Ethics in Treating Infectious Diseases: Tuskegee, Guatemala, and Their Legacies
Help Received: Syphilis Module Readings
Ian Horkan
Infectious diseases have a significant and destructive potential to wreak havoc on human populations. As a result, there is a significant drive in the field of medicine to eradicate or effectively neutralize the most prevalent or debilitating of these diseases. However, significant ethical challenges are posed when scientists and medical professionals attempt to confront these diseases. One ethical issue that is presented by infectious diseases is the balance of the needs of the individual vs. the needs of the population. For example, with regards to vaccines there is an ethical issue with violating the rights of an individual and requiring mandatory vaccination for the greater benefit of the population. While this will likely help defend a population against the disease, but it also can subject individuals to complications to vaccines as well as violate their individual right to determine if they want to get the vaccine or not. In addition, mandatory quarantine of individuals can affect many of their rights to freedom of movement and their right against unjust imprisonment but said quarantine will also likely help the population avoid the disease. Another ethical issue that arises from combating infectious disease is that it can often come with an unfair bias against immigrants. This likely comes from the fact that outside populations are perceived as ringing in new diseases, a trend observed after European migration to the New World devastated native populations. There are significant ethical challenges that come with combating infectious disease.
In particular, the Tuskegee Syphilis Study is a clear depiction of ethical compromise in favor of scientific results when studying diseases, one that would have lasting effects on the African-American community. Starting in 1932 the USPHS started a study of 400 African American men who had syphilis. What was originally only supposed to be an 8-month study turned into one that spanned 40 years. Throughout this, the men were never informed that they were being withheld from normal care, an issue that came to a head when drugs that could have cured their syphilis were developed. In addition, the men were told that they were receiving treatment for their syphilis when they were not. One way that Tuskegee was rationalized was that treatments available in 1932 were dangerous, despite evidence showing the opposite. Defenders of the study also claim that subjects of the study would not have received any better treatment if they had not been a part of the study, and that morbidity and mortality rates remained constant. Finally, defenders try to assert that there was no concept in the United States in 1932 about informed consent, however there is evidence of medical codes dating back to 1907 and it does not excuse the USPHS for continuing the study long after the concept of informed consent was established. Morally, one of the most striking things that was unethical about the Tuskegee study was the lack of informed consent, in addition to the fact that subjects were subjected to harm with no clear benefit available.

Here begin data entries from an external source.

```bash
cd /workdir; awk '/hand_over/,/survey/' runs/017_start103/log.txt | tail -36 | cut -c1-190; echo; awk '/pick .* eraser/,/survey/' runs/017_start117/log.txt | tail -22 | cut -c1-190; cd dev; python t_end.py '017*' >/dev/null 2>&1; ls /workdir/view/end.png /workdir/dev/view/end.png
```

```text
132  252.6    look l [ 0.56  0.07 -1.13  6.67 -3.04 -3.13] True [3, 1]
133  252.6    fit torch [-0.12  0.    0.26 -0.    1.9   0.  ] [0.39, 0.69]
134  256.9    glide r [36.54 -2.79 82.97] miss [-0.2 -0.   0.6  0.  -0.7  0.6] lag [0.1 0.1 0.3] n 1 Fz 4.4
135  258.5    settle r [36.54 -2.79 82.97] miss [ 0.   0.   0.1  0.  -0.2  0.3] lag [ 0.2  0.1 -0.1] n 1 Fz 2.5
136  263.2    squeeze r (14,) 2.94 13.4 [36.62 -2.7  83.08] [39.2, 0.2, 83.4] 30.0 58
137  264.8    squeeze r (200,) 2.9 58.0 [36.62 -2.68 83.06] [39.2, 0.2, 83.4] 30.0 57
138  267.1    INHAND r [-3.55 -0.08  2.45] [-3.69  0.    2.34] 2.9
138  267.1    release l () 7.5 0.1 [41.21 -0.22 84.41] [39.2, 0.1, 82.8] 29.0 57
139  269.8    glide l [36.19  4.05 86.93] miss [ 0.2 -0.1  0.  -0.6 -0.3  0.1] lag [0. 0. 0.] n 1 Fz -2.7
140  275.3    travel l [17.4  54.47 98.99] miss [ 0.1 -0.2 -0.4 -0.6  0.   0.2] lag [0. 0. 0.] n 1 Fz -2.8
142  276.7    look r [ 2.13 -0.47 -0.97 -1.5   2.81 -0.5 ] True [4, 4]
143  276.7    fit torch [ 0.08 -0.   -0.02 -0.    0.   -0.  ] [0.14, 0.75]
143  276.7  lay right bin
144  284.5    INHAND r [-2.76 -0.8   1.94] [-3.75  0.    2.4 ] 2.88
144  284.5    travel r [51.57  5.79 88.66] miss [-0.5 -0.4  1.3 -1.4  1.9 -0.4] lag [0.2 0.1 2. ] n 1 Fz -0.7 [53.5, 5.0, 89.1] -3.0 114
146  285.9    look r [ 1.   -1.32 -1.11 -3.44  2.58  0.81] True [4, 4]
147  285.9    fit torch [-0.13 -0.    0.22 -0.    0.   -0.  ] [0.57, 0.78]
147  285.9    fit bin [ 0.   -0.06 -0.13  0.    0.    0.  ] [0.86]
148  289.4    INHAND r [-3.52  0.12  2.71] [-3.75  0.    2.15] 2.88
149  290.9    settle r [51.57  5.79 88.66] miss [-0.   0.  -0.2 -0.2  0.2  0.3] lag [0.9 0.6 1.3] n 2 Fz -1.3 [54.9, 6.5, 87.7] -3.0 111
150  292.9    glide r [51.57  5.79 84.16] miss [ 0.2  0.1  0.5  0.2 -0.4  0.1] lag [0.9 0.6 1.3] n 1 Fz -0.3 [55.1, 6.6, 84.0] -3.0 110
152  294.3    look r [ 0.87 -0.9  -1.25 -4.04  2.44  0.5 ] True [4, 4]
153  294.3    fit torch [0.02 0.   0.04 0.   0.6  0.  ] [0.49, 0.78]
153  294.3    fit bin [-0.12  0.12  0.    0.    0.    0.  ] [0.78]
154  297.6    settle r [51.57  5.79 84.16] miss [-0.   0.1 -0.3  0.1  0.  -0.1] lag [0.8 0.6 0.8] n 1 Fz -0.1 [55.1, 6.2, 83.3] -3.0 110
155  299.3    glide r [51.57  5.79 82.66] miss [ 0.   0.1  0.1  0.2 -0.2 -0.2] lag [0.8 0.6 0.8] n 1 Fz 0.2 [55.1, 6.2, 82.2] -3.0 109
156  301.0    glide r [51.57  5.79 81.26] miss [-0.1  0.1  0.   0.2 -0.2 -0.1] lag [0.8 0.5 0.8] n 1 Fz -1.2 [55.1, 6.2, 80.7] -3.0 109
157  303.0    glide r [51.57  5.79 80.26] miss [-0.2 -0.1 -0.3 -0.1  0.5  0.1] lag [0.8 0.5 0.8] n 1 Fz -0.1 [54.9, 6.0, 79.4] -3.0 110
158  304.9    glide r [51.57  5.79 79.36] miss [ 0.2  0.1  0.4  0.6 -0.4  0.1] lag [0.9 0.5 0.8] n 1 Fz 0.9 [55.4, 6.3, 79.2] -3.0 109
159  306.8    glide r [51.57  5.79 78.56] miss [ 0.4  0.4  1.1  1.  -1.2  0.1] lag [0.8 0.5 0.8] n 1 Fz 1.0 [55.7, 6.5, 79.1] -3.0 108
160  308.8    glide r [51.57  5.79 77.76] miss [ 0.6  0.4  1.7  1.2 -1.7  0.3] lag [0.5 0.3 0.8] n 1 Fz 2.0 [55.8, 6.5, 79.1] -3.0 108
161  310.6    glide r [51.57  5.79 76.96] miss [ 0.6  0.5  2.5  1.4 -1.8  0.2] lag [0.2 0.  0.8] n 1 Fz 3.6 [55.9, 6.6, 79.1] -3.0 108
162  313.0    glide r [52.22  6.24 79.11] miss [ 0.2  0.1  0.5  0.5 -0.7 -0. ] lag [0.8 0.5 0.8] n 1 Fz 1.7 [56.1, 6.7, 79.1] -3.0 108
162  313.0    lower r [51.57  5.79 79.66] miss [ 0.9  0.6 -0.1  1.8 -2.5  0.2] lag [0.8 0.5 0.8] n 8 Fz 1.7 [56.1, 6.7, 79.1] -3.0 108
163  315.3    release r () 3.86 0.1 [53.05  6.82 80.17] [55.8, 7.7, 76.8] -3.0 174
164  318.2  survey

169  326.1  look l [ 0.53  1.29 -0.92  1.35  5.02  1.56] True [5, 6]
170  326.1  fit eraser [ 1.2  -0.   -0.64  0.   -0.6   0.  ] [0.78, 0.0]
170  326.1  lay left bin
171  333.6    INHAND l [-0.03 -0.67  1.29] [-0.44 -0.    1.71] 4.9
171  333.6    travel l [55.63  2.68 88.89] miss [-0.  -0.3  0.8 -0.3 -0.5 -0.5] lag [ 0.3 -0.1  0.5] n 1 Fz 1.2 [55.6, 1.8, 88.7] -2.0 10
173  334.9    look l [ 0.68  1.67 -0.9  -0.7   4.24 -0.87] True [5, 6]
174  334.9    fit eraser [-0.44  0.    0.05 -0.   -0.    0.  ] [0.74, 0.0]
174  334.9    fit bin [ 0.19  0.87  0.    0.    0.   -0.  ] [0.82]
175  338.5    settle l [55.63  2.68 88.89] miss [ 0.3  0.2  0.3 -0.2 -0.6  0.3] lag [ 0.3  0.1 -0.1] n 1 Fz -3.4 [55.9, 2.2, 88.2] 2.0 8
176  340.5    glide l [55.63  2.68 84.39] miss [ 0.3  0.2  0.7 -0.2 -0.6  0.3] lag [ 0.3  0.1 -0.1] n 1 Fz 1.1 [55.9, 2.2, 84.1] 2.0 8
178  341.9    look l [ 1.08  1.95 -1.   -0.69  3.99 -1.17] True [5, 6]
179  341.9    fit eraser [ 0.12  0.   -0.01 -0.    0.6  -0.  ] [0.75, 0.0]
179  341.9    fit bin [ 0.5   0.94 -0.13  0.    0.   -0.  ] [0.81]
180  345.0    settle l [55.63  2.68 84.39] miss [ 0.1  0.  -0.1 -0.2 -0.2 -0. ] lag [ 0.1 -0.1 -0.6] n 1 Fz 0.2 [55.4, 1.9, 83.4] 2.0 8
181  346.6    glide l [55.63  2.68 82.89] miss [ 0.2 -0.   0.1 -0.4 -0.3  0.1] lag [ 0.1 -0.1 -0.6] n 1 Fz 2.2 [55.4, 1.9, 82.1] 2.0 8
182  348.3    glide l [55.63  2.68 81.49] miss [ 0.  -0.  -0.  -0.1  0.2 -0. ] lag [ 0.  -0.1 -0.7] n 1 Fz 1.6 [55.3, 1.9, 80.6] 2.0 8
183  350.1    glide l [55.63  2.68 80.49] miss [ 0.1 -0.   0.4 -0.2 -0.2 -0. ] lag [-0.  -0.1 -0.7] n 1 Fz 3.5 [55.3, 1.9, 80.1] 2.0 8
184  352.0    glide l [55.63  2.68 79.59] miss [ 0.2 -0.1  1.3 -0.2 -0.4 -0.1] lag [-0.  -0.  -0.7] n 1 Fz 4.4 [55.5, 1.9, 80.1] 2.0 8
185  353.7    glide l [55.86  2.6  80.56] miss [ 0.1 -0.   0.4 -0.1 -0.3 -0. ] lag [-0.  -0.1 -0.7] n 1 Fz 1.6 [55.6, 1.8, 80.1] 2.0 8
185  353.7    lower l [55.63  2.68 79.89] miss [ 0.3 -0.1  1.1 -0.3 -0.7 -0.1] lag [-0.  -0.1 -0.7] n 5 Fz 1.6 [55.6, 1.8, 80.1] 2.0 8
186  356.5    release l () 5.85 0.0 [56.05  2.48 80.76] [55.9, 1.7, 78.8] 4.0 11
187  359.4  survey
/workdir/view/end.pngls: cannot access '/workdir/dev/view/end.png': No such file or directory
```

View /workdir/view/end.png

The legacies of the Tuskegee Syphilis Study have had a significant impact on the African-American Community, particularly in how they perceive the medical community. One particular impact is the distrust it sowed in the African-American community of doctors, possibly reducing life expectancy by 1.4 years. In addition, African-American reluctance to turn to public health officials due to the lasting social effects of Tuskegee have fueled a tuberculosis in nearby Marion. Distrust has also fueled a reluctance of African-Americans to participate in biomedical studies. The lasting effects of Tuskegee have impacted public health officials and doctors ability to interact with the African-American population.